In the video, David again addresses his future self watching, dedicating his next act to his little one-man audience as he pulls out a kitchen knife and commences violently stabbing Adam to death. He says to his future self that he (future!David) really doesn't care, does he — that he's enjoying this. 

David, watching the video, realizes that his past self was right.

Closing Thoughts

I'll begin with what I liked. David's narration, albeit rambling to the point where you could argue he's bogging down the pace, is endearing and makes you feel like you know the guy. He's cheery, candid about personal details (I cut a lot of them for relevance when I was summarizing, but we learn David has color/letter synesthesia, has dabbled in game development but never managed to finish a project, used to make up fictional planets for fun complete with elaborate worldbuilding, and tried to be a YouTube Let's Player as a tween), and generally comes off as someone who writes the way he talks, which I think is fun for a first-person narrator. If David hasn't already kissed the Blarney Stone, he doesn't need to.

I'll actually argue in favor of the pacing: if this story were shorter and its narrator more focused on his tale, the twist that David is actually the sort of fellow who murdered a close friend for funsies wouldn't have impact. For that twist to work, it's crucial that us readers feel like we know David, and his conversational writing style accomplishes that goal. 

Unfortunately, that's about all the praise I can give, because there are too many baffling elements in play and the story doesn't even hint at what the explanations might be. David is adamant that he doesn't remember making a folder filled with over two hundred gigs of video, most of it being porn in order to disguise the ones showing the events leading up to his murder of Adam as well as the actual murder. There's no indication that he's lying about having forgotten about that, or about the murder itself. And yet, nothing in the story even hints at why David can't remember any of this, which leaves me with little choice but to assume the author intended it to read as David having a dissociative disorder... which, apart from being a bad and tired horror trope, also doesn't make sense if you know how dissociative disorders actually work. I'd get into it, but it's a complicated topic and this post is long enough already.
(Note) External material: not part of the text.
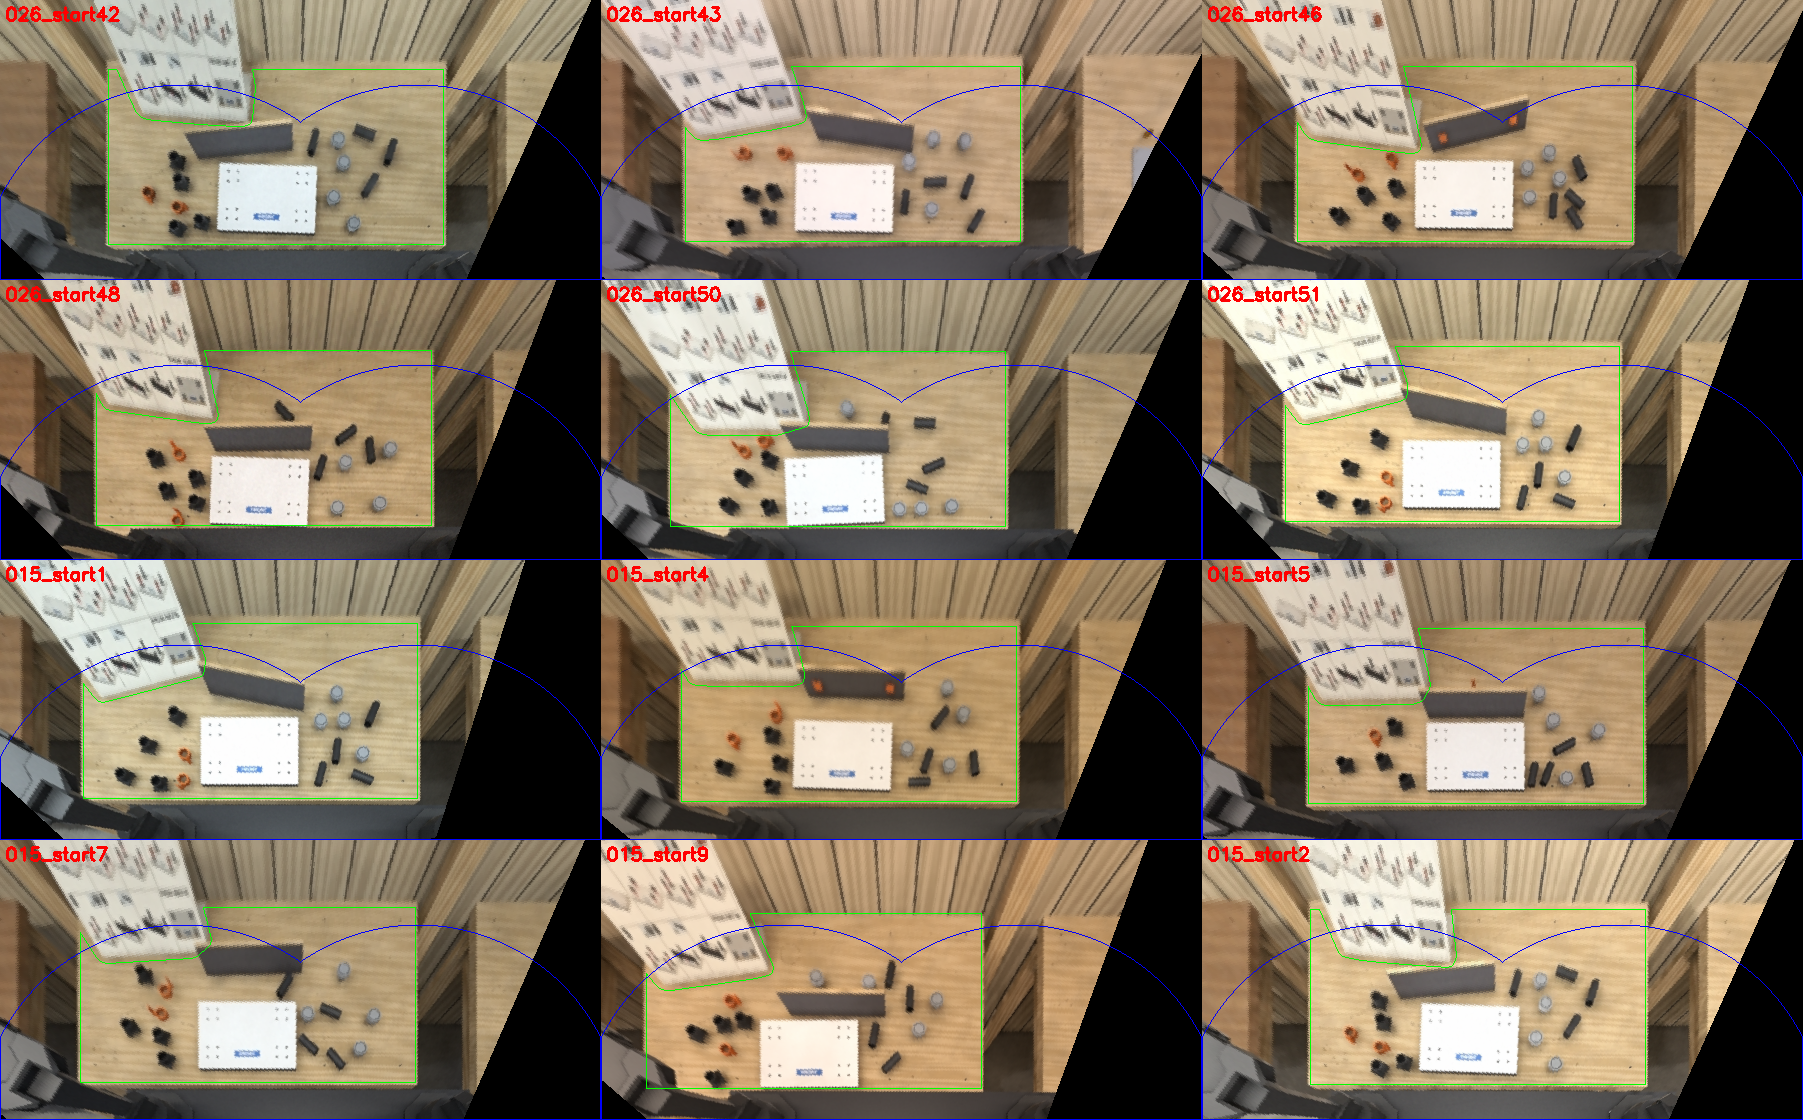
I'm also baffled by the bit about Google giving David an error message when he tried to search "hjklrk." It's a red herring, sure, but it never gets explained and I can't think of any reason why Google couldn't search for that particular keysmash.

We don't know why David murdered Adam, other than "for the thrill of it," but while that's something I might speculate about in another story, here it's so overshadowed by all the other puzzling stuff that I'm fine just accepting that David, or his alternate personality or whatever, is a thrill killer — I mean, plenty of real-life murderers (especially teenage white boys) murder simply for the rush. 

In the end, I guess I'd give this one a 5/10 if I was the sort of person who typically ranked things out of 10. It's an engaging read, but it raises more questions than it has an interest in answering, and that ultimately makes it fall flat.